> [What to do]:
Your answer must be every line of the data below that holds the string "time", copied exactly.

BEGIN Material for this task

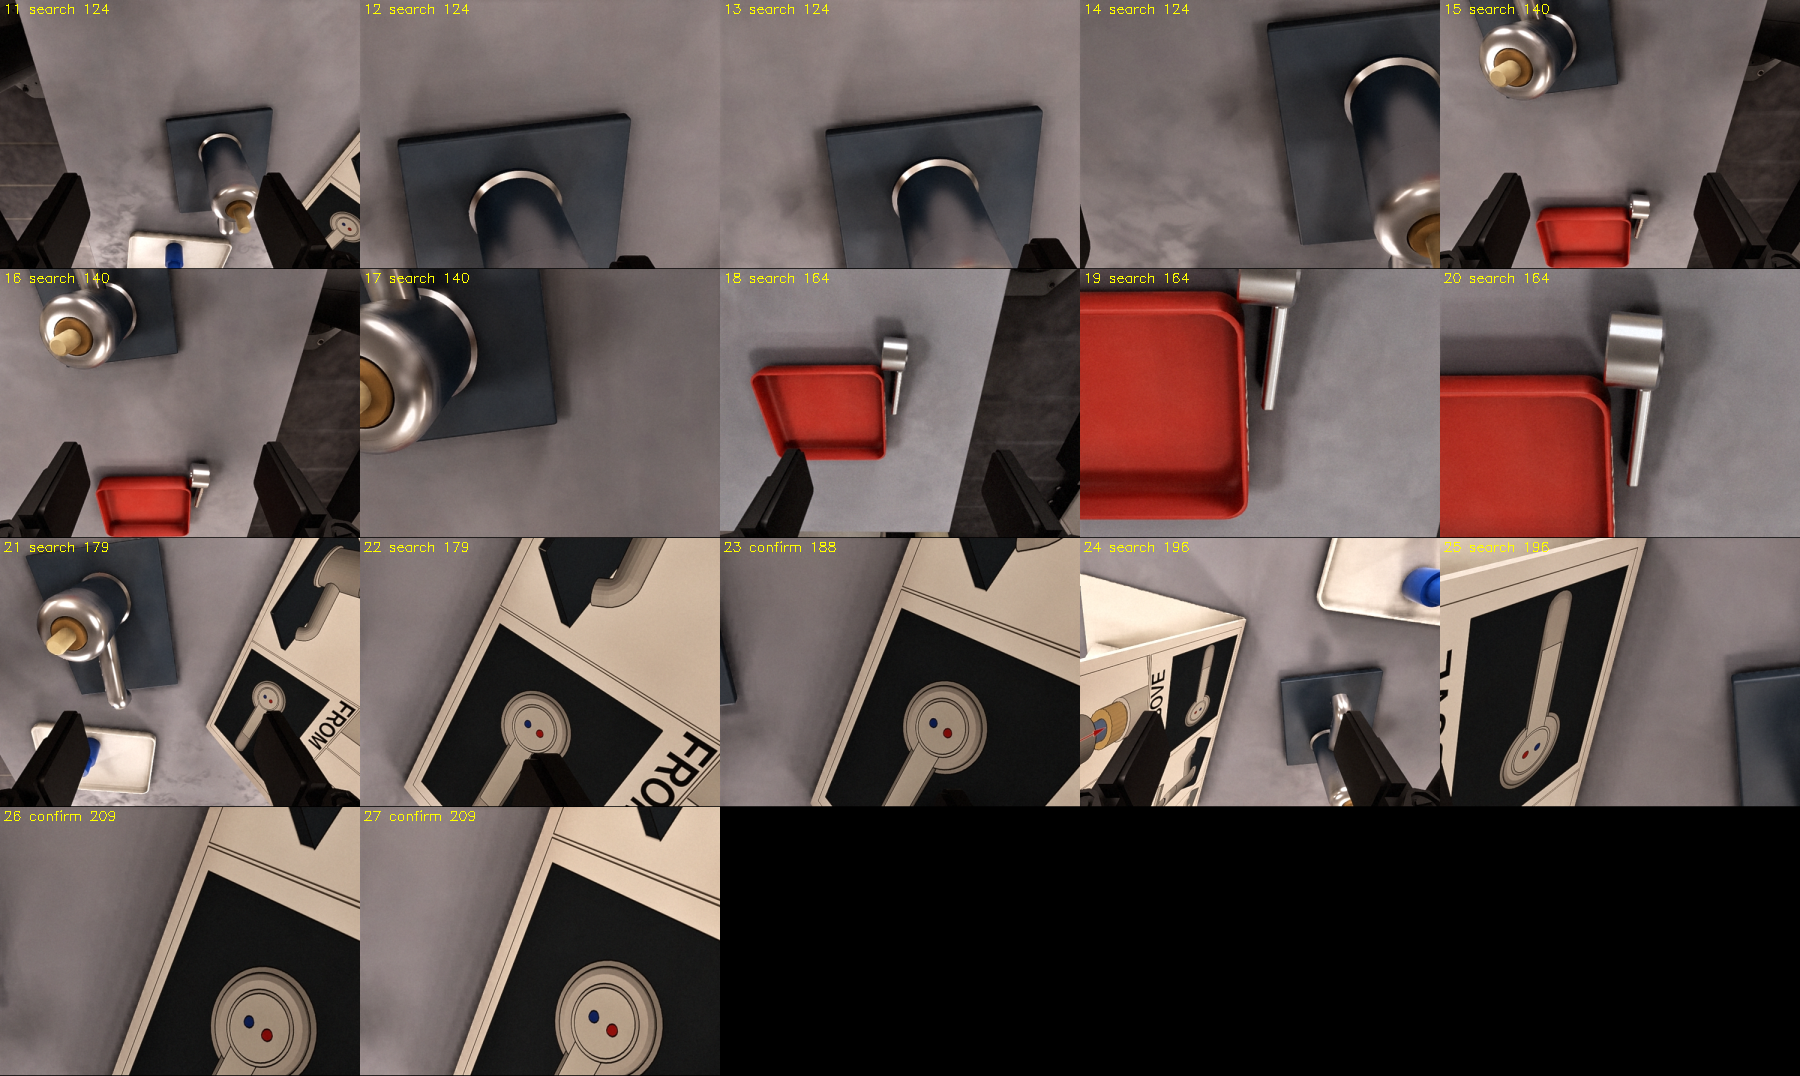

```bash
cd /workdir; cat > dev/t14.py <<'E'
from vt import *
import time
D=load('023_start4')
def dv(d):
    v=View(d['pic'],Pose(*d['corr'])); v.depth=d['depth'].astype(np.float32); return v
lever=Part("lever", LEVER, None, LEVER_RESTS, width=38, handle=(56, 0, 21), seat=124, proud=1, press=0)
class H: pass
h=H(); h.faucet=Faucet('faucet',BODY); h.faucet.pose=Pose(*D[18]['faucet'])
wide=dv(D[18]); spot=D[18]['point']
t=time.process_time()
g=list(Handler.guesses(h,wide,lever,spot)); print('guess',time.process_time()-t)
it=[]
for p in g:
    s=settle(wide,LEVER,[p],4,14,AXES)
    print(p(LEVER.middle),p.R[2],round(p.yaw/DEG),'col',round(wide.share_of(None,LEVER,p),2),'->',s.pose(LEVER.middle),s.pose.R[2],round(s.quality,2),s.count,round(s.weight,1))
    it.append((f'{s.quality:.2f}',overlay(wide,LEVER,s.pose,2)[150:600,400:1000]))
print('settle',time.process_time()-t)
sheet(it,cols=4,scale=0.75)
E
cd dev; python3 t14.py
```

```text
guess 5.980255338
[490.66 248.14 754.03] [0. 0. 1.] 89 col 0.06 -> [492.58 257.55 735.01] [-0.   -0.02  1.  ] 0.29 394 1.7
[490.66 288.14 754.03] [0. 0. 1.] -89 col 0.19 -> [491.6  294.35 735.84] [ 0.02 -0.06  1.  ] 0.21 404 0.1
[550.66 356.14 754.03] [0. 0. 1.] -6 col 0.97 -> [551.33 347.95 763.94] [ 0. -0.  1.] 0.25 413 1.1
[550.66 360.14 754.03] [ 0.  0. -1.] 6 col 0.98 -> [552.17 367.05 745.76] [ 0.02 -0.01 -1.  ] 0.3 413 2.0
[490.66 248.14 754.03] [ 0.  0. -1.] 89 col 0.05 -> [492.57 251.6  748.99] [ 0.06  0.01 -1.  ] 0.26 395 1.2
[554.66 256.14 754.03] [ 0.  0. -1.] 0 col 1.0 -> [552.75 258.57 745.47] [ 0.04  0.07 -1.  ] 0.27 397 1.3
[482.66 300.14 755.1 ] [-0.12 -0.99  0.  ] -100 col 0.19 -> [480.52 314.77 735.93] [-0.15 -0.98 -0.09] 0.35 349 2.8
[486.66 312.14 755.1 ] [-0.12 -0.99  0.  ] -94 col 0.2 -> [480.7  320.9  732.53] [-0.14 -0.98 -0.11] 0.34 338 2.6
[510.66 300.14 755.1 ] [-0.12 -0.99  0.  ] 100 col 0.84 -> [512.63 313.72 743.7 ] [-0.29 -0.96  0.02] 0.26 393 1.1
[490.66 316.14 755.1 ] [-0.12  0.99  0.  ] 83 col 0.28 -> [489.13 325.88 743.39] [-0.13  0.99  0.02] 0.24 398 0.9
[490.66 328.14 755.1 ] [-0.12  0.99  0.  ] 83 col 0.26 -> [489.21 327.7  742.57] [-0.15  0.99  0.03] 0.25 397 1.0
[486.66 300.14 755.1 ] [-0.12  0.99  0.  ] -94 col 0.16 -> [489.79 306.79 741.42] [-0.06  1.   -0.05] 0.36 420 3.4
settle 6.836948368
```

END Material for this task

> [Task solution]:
import time
t=time.process_time()
g=list(Handler.guesses(h,wide,lever,spot)); print('guess',time.process_time()-t)
print('settle',time.process_time()-t)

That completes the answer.